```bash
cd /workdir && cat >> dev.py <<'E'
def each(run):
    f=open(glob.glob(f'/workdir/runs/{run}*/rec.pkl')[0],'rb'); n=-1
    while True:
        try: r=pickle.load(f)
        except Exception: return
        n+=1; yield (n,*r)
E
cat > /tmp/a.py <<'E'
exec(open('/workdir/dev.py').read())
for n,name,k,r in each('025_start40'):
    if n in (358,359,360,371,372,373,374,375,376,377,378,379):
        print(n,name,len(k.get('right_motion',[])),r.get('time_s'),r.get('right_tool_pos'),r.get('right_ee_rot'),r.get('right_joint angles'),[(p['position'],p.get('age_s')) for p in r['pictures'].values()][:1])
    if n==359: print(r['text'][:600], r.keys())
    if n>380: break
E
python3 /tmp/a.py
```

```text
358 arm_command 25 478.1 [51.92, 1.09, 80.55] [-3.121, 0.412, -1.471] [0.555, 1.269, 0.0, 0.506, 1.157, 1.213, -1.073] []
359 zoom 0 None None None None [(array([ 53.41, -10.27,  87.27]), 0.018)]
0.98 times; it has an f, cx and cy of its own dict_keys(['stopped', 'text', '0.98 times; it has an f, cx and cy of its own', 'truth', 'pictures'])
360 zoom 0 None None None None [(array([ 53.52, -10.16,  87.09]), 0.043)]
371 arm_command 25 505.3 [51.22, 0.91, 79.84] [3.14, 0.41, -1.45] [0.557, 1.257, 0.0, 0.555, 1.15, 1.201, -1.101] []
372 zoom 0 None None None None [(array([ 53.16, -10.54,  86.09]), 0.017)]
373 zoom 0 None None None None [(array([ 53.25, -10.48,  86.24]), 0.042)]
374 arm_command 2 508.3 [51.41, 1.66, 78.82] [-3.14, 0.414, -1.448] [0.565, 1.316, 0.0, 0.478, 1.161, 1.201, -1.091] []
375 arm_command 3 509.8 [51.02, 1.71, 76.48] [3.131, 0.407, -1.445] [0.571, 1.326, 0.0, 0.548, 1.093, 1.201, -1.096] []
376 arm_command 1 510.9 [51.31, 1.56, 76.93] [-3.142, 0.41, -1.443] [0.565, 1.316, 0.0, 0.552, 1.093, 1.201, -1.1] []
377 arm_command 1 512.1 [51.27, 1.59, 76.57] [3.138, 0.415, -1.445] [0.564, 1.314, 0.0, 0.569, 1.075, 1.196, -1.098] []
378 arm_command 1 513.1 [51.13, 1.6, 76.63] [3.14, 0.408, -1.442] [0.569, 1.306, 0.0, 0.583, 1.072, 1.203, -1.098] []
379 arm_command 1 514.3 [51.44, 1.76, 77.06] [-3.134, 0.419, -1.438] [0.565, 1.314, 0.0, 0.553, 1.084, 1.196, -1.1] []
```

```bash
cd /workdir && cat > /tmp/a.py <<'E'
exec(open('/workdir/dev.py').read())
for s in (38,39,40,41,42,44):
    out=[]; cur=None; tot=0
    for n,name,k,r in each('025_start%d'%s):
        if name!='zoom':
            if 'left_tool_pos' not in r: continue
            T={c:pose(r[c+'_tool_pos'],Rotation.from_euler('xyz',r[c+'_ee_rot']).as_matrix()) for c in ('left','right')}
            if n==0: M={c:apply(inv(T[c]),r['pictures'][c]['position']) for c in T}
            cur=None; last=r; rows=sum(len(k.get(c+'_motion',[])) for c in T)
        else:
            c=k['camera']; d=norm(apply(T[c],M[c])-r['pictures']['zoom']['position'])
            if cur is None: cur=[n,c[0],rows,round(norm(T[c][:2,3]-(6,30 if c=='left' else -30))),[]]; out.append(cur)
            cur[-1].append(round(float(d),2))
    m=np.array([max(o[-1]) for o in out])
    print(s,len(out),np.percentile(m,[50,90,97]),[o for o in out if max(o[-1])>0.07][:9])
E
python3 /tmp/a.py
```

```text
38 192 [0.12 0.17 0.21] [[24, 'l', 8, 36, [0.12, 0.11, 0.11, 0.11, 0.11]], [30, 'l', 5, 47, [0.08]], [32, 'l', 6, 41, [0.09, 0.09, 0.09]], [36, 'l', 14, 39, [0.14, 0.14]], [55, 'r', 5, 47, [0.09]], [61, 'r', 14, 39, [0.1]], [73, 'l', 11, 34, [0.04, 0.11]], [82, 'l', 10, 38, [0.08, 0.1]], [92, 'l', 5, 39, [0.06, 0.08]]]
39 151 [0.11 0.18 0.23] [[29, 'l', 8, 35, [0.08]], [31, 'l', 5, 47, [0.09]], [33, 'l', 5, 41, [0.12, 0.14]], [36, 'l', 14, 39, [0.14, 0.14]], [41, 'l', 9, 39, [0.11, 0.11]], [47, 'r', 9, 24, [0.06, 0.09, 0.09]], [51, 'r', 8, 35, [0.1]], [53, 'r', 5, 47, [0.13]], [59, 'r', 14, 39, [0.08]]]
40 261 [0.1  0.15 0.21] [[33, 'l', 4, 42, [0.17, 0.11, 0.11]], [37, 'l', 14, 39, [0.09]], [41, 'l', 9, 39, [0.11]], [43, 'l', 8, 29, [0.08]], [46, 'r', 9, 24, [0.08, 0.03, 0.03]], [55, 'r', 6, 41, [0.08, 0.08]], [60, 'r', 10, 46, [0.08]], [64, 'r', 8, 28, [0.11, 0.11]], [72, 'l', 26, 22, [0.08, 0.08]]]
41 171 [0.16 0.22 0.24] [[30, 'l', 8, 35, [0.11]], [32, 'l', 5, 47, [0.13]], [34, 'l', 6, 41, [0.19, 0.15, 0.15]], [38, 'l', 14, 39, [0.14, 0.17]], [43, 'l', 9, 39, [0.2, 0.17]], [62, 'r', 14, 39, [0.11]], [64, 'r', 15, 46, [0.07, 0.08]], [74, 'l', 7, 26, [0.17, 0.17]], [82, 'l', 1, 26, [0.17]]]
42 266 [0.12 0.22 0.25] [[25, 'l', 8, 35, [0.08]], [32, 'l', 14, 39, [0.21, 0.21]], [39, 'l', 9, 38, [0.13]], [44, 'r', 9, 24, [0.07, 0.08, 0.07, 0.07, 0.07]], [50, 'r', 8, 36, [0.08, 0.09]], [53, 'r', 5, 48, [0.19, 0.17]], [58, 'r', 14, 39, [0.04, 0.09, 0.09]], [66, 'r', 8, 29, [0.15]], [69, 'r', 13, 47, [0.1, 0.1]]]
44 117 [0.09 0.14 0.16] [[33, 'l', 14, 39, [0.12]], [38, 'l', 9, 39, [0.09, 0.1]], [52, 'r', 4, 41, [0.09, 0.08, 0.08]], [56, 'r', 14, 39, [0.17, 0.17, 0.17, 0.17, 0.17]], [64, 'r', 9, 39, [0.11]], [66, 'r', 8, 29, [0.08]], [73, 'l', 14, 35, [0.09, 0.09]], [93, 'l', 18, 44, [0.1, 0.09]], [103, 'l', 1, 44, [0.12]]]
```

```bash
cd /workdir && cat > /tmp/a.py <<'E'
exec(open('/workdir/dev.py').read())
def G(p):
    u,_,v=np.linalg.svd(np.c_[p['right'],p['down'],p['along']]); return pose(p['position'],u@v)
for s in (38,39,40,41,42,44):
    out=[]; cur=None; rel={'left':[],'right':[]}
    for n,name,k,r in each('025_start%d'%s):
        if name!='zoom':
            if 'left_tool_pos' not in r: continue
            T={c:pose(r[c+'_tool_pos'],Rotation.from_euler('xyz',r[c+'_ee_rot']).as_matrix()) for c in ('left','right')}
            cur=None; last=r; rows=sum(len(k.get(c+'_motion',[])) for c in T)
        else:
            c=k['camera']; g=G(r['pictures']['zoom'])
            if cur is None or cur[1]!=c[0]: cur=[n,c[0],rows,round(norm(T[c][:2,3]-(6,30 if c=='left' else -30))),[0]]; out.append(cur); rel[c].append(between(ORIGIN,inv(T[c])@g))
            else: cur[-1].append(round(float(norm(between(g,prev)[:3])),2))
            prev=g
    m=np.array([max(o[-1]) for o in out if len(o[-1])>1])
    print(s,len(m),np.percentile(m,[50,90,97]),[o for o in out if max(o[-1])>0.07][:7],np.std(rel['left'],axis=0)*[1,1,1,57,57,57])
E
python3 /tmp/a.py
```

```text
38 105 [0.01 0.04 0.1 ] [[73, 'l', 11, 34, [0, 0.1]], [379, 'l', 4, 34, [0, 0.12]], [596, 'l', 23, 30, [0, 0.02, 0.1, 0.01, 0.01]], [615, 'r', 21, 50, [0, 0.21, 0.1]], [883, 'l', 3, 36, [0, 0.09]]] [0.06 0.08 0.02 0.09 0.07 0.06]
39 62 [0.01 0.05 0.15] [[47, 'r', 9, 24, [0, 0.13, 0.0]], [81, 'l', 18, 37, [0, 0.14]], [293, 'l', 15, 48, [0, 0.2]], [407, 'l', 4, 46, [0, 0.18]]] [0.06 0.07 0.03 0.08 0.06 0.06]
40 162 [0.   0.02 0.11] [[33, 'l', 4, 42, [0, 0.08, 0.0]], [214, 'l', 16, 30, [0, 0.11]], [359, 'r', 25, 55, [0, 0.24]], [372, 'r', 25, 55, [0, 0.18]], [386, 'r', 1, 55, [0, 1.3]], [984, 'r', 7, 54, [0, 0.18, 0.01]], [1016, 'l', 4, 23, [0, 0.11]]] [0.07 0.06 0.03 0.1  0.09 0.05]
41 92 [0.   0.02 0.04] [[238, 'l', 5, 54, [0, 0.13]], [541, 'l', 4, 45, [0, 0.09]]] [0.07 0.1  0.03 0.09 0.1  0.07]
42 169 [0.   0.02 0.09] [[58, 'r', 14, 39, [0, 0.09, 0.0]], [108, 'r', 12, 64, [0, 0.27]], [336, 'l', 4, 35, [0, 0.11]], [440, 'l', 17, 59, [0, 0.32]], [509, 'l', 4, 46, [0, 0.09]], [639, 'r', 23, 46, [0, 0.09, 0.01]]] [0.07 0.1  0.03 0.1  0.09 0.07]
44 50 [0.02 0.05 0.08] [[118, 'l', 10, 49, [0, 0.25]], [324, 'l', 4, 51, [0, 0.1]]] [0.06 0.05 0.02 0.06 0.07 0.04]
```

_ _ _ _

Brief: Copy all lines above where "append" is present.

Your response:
            if cur is None: cur=[n,c[0],rows,round(norm(T[c][:2,3]-(6,30 if c=='left' else -30))),[]]; out.append(cur)
            cur[-1].append(round(float(d),2))
            if cur is None or cur[1]!=c[0]: cur=[n,c[0],rows,round(norm(T[c][:2,3]-(6,30 if c=='left' else -30))),[0]]; out.append(cur); rel[c].append(between(ORIGIN,inv(T[c])@g))
            else: cur[-1].append(round(float(norm(between(g,prev)[:3])),2))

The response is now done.